Doxycycline restored the depressed intracellular Ca²⁺ homoeostasis transients in diabetic rat ventricular cardiomyocytes. (a) Intracellular Ca²⁺ transients measured through Fura-2 under voltage-clamp conditions (upper part) and I–V relationships of I_CaL density (lower part) were obtained from control (C; n=35 myocytes from 11 hearts), diabetic (DM; n=33 myocytes from seven hearts) and doxycycline-treated diabetic (Doxy; n=37 myocytes from seven hearts) groups (between −50 and +60 mV with 10 mV increments). (b) Representative I_CaL traces (upper part) and Ca²⁺ transients (lower part) recorded at 0 mV depolarization potential from the experimental groups. (c) Changes of basal fluorescence intensity indicating intracellular basal Ca²⁺ levels of the groups.

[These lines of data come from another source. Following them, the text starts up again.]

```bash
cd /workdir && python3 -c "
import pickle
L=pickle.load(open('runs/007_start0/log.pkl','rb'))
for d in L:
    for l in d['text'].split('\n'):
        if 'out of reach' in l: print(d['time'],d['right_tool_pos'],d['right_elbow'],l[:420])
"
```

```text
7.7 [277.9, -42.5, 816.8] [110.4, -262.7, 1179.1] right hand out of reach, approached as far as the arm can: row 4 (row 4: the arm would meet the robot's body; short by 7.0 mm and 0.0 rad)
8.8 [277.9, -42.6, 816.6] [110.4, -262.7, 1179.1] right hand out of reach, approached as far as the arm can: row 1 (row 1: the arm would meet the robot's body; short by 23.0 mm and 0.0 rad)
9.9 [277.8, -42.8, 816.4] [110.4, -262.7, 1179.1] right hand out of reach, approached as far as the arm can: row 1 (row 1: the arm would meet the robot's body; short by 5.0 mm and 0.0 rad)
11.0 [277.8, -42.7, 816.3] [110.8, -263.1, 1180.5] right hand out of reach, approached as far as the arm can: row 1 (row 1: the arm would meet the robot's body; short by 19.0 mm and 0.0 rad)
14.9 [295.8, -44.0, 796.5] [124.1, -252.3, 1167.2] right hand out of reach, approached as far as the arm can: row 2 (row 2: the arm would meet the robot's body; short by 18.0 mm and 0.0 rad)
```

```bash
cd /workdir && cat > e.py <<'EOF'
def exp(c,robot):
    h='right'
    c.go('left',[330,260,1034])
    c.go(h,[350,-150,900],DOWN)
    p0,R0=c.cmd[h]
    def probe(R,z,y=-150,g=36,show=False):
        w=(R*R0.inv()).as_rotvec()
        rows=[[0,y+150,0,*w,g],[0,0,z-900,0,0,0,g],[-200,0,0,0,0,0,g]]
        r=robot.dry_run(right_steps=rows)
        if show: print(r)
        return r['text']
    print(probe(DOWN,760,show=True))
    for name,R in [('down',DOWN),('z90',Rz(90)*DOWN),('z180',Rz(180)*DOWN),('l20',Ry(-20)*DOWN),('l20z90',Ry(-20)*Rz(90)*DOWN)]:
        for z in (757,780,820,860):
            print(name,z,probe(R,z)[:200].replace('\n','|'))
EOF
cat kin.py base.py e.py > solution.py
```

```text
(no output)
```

Data points on the graphs and bar graphs represent mean± s.e.mean values. ^*P<0.01 vs control, ^†P<0.01 vs diabetic, analysis of variance.

Figure 5

Doxycycline restored diabetes-induced alterations of Ca²⁺ sparks parameters in cardiomyocytes. (a) Line-scan images with spontaneously arising Ca²⁺ sparks recorded using Fluo-3AM in representative cardiomyocytes from control (C; n=30 myocytes from six hearts), diabetic (DM; n=27 myocytes from five hearts) and doxycycline-treated diabetic rats (Doxy; n=28 myocytes from five hearts). (b) Averaged spatial and temporal values of Ca²⁺ sparks. Time-to-peak amplitude (TP; left-hand axis) and half-decay time (DT_50; right-hand axis), of Ca²⁺ sparks were improved by doxycycline. Diabetes itself did not affect peak amplitude (Max; right-hand graph). (c) Left: Comparison of Ca²⁺ sparks frequency. Right: Spatial distribution of the sparks represented as Ca²⁺ sparks width at half maximal amplitude (FWHM). Bar graphs represent mean±s.e.mean values. ^*P<0.01 vs control, ^†P<0.01 vs diabetic, analysis of variance.

Figure 6

Effect of doxycycline on MMP-2 and troponin I in diabetic hearts. Heart homogenates were assayed for MMP-2 activity by gelatin zymography (a), or MMP-2 (b), TIMP-4 (c) and TnI (d) protein levels by Western blotting. Upper panels show representative gelatin zymogram (a) and Western blots (b–d) bottom panels show the summary of the densitometric analysis. C: control; DM: diabetic; Doxy: doxycycline-treated diabetic. Bar graphs represent mean±s.e.mean values. ^*P<0.05 vs control (n=3–6), analysis of variance.